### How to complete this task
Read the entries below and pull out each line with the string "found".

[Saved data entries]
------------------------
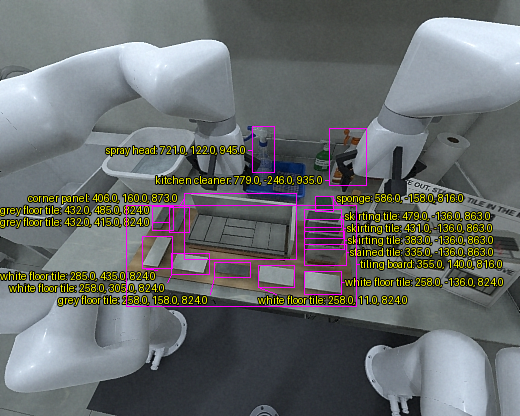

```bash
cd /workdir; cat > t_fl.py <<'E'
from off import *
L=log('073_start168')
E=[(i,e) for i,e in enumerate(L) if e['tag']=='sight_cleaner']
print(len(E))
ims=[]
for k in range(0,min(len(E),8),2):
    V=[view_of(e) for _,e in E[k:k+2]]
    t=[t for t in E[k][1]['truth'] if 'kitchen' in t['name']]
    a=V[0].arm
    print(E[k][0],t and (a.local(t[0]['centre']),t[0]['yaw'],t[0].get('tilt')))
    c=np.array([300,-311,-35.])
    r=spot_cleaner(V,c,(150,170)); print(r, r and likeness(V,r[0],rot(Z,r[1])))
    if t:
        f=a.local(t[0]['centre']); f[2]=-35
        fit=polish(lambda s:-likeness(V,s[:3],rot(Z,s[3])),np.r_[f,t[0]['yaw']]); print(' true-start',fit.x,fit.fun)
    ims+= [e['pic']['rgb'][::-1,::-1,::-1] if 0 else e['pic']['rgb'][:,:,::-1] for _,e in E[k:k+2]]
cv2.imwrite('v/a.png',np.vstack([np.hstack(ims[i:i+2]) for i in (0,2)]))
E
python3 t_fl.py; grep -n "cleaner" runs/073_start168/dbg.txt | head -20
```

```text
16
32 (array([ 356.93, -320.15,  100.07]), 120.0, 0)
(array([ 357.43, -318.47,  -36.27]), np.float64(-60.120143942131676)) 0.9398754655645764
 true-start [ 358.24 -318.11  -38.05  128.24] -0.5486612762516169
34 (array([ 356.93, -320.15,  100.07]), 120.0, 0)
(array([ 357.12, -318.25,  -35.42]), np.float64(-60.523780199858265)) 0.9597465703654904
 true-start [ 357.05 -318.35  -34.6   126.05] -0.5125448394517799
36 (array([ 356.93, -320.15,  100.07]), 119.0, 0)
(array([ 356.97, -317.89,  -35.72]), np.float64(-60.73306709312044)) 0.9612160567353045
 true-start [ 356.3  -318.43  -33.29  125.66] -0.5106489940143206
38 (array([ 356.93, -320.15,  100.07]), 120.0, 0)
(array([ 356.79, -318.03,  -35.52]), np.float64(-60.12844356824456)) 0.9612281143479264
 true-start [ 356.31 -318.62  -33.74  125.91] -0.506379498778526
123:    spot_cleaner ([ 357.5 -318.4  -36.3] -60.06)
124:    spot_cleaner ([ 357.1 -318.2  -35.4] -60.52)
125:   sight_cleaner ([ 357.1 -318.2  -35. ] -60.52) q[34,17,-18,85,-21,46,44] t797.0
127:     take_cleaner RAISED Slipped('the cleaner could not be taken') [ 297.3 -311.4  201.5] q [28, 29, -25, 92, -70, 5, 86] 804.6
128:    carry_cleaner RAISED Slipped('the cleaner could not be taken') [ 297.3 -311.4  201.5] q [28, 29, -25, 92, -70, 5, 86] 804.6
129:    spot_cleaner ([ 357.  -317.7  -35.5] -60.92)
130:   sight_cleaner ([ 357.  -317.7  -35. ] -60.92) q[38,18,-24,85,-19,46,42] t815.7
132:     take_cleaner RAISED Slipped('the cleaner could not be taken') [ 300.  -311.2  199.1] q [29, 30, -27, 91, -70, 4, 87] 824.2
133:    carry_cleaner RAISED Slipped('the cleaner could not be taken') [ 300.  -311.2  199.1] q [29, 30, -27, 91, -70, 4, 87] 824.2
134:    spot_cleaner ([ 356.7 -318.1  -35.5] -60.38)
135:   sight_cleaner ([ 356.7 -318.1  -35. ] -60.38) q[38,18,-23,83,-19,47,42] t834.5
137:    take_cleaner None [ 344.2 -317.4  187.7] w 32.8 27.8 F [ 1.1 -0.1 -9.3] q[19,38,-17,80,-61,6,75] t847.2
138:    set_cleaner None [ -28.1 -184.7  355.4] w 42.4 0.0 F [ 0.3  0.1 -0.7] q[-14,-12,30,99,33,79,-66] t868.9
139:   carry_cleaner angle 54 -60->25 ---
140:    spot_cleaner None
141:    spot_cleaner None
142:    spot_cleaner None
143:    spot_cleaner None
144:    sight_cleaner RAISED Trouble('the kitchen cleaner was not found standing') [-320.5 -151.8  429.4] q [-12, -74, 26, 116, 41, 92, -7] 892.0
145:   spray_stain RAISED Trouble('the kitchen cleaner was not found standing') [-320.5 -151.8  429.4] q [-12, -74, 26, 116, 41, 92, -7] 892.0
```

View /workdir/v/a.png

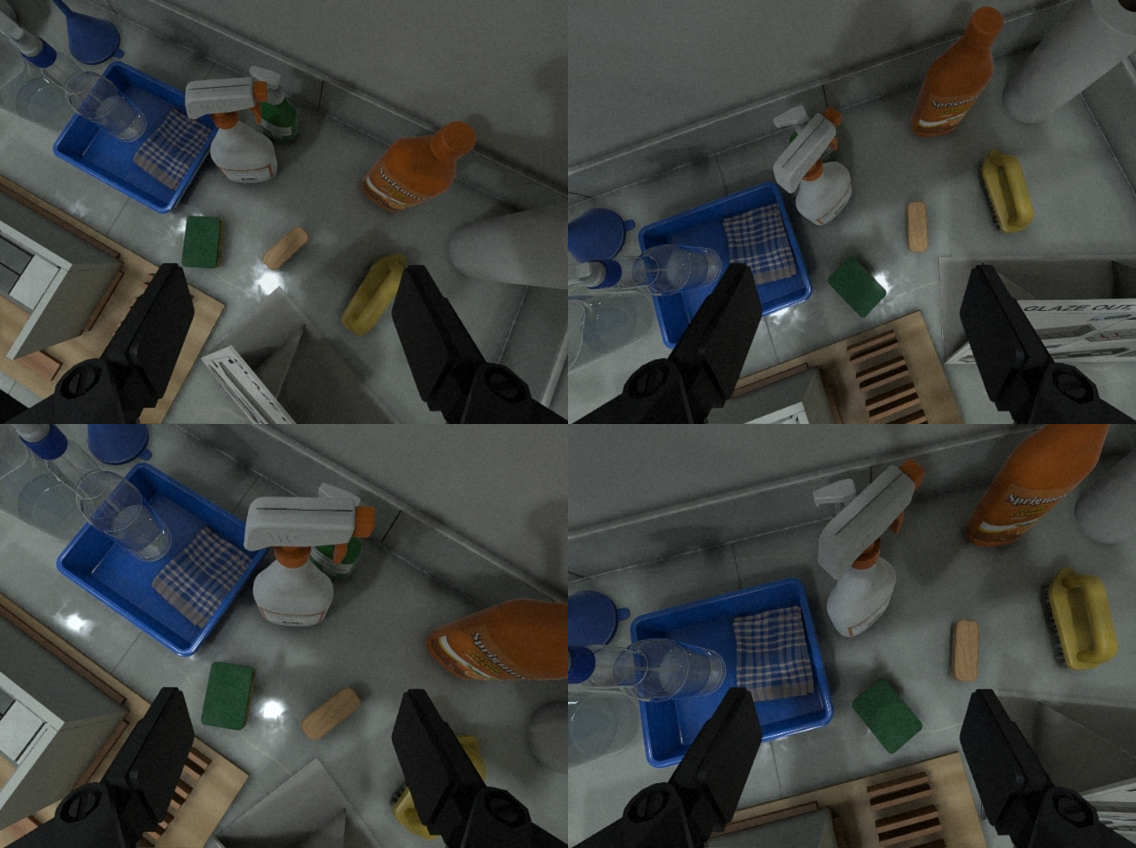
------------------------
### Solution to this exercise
144:    sight_cleaner RAISED Trouble('the kitchen cleaner was not found standing') [-320.5 -151.8  429.4] q [-12, -74, 26, 116, 41, 92, -7] 892.0
145:   spray_stain RAISED Trouble('the kitchen cleaner was not found standing') [-320.5 -151.8  429.4] q [-12, -74, 26, 116, 41, 92, -7] 892.0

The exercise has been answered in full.